I want to know how you remember your sweet one – your baby. But I’d also like to know who you were before your loss. And what you miss in that person. Let’s remember her or him too. Please feel free to comment and we’ll form, this month, the connective tissue to call up the muscle memory of loss and of redemption.


Photo Credit: Flickr Creative Commons

  • Tara Shafer

    Tara Shafer is the co-founder of Reconceiving Loss, an online resource center for people coping with the loss of a pregnancy or an infant. Her blog about baby bereavement, To Begin Again, appears on Psychology Today. She has worked as a human rights and refugee advocate for numerous organizations, including Amnesty International and Human Rights First. She has taught in the Department of Political Science at Marist College. Her work on loss has appeared in Fifth Wednesday Journal, Yahoo Shine, the Huffington Post, and on National Public Radio. For further information please visit Reconceiving Loss


    • Carmen Peskin

      October 10, 2016 at 9:06 am


      I remember the Me back then. The Me before the four miscarriages, the Me before the fertility doctors and hormone tablets, the Me before the four hospitalisations that left my body all battered and bruised and forever changed.

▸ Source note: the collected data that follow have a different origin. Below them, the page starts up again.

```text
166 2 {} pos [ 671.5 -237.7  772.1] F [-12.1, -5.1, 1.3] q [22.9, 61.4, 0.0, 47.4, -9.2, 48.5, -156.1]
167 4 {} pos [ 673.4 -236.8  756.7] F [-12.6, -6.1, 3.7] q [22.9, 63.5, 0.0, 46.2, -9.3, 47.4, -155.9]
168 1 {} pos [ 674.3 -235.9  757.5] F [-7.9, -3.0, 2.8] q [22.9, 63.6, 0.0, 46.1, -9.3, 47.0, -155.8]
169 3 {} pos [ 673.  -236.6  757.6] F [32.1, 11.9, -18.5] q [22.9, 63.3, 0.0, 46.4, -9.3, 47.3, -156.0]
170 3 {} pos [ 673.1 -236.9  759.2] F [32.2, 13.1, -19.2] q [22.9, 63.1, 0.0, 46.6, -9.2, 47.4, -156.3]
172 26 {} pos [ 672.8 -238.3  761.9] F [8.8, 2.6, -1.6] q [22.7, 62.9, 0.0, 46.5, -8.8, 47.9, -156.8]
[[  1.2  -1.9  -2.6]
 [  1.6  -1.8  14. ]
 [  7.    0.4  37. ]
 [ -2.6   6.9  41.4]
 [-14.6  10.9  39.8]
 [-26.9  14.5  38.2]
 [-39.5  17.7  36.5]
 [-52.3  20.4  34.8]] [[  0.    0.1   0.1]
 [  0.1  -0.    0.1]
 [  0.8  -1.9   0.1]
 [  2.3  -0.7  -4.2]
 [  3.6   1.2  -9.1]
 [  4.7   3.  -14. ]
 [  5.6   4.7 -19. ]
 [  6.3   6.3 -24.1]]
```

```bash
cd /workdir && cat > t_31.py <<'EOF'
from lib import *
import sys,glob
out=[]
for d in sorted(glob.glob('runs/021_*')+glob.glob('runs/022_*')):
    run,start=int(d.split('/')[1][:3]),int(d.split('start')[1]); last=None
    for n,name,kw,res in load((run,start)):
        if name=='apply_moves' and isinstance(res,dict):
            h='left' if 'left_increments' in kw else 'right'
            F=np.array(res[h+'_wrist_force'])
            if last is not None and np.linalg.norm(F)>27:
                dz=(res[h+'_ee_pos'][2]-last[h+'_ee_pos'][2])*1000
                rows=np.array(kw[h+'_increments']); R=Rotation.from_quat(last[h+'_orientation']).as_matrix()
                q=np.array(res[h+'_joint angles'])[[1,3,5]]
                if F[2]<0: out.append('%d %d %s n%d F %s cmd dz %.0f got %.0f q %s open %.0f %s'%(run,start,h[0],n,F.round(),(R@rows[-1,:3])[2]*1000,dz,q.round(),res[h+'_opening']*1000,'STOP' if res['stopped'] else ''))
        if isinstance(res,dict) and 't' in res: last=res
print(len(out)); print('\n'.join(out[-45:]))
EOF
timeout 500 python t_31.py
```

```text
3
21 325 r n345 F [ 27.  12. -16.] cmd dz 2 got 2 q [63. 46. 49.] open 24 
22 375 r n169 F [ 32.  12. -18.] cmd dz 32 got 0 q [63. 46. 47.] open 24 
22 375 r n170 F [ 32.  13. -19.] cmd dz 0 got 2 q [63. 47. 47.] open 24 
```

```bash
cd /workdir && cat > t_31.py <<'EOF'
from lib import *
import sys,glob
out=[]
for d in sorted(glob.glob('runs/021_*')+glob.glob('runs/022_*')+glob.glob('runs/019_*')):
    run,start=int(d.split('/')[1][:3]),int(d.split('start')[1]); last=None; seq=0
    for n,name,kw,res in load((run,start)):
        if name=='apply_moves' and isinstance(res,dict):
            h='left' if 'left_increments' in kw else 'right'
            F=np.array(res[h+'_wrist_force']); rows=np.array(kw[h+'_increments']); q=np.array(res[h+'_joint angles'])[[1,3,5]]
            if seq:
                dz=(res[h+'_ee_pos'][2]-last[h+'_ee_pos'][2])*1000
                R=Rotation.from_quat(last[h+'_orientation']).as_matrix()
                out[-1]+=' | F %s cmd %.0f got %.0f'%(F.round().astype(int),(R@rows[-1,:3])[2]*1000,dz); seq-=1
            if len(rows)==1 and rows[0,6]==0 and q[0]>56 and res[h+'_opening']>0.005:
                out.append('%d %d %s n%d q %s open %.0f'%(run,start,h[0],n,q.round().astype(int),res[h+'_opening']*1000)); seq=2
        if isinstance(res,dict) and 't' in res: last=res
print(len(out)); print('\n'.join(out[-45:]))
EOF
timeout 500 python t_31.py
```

      The Me before had a whole heart. Warm, loving, open and most of all Whole. Instead today, the Me now has a heart that has been glued together by strength and courage, but will never be the same. Much like a cup that breaks and is glued together, my heart still works, but it is different and will forever be.

      The Me before then enjoyed life, went out and had a good time. The Me before then didn’t think twice before having a glass of red wine. The Me now thinks twice before I touch any kind of alcohol because of what it may be doing to my already depleting ovarian reserve. The Me now will rather be mocked for not having that one drink than to forever have to live with the thought that I might have been the cause of is not having a baby.

      The Me back then looked fondly at pregnant woman and mothers pushing their little ones in their prams. The Me back then was so naiive, so hopeful. The Me back then used to stop and smile and ask “How old is he?”. The Me now wants to ran in the opposite direction as soon as a pregnant woman is in sight. The Me now hates that I envy those woman and sometimes hate them for reminding of me all that I lost and all that I want. The Me now is not so hopeful anymore and may need to reside to the fact that my path to motherhood would be down another road, not the one the Me now so desperately wants.

      The Me back then didn’t for one minute think that this would be her journey. The Me back then didn’t ever think she would be one of those woman that struggled to fall pregnant. The Me back then didn’t ever think she would be one of those woman who would have to say goodbye to a child she loved more than she loved herself before she even met him or her. The Me back then didn’t ever think that she would fall pregnant, have the back pain, the nausea, the constipation, all of that and still leave the hospital without her baby. The Me back then was so arrogant in thinking it would be easy starting a family . The Me now is softer, humbled and wiser. The Me now knows that nothing in life is guaranteed. The Me now knows not to take anything for granted. The Me now hopes and parys that God will send me a miracle I so much want. The Me now takes it one day at a time. The Me now cries for every baby commercial, every cute onesie in the shop, every baby photoshoot spashed over Facebook. The Me now prays that just for one day it wouldn’t be so painful. The Me now hopes for oneday that she isn’t so sad.

      The Me now knows that she will forever grief her angel babies no matter how much time passes. The Me now knows that nothing that anything says or does will ever make loosing my babies less painful or me feel less empty. The Me now knows that just because I’m grieving doesn’t mean that the world stops turning. People’s lives carry on, life carries on. The Me now knows that I must make the best of each day and be grateful for the many blessing I do have.The Me now knows that its okay to be sad one minute and happy the next.

      The Me now if forever changed.